Así ha sido la vida de Antonio en su andar en el corte de limón en Michoacán. El corte se hace con un gancho y una red. La caja se lo pagan a 30 pesos en la primera cosecha hay abundantes limones, pero al irse acabando se eleva el pago a 50, 60 o hasta 110 pesos.

La conversación terminó cuando le hizo el último nudo a uno de sus costales. Dos autobuses en mejores condiciones entraron al estacionamiento de la casa del jornalero. Cada familia seguía en lo suyo. Los que llevaban un poco de dinero compraban una nieve o un raspado. A 20 metros otra familia se encontraba bajo la sombra de unos árboles, estaban cerca de sus pertenenecias. Más adelante una señora cargaba en su espalda a su pequeña hija, al lado estaban dos petates y dos azadones para limpiar.

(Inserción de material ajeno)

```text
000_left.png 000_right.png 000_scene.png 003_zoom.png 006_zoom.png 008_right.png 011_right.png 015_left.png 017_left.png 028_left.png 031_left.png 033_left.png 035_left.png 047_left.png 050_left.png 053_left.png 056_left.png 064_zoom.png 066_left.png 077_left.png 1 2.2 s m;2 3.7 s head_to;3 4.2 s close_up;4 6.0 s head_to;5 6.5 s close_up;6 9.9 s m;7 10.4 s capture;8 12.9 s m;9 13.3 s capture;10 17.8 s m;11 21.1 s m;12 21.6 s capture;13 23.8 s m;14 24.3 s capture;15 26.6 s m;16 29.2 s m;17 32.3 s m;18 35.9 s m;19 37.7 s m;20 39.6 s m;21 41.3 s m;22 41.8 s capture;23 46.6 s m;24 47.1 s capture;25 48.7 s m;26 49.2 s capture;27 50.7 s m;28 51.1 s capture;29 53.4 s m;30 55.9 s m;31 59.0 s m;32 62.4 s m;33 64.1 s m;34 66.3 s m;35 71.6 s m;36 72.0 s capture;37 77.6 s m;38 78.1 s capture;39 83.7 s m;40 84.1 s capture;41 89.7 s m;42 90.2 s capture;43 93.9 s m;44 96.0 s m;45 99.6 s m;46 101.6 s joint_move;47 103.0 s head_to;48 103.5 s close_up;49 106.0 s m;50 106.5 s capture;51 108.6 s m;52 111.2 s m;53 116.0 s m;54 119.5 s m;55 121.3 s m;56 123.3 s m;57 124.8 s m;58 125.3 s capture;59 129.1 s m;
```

A la una de la tarde comenzó el frenesí para guardar sus costales, mochilas y herramientas de trabajo en las cajuelas del autobús. En el remolino que hacían los jornaleros, un niño tarareaba una canción. Las familias formaron una fila y uno por uno fueron abordando los autobuses. A las 2 de la tarde dieron salida para llegar en tres días a los campos agrícolas.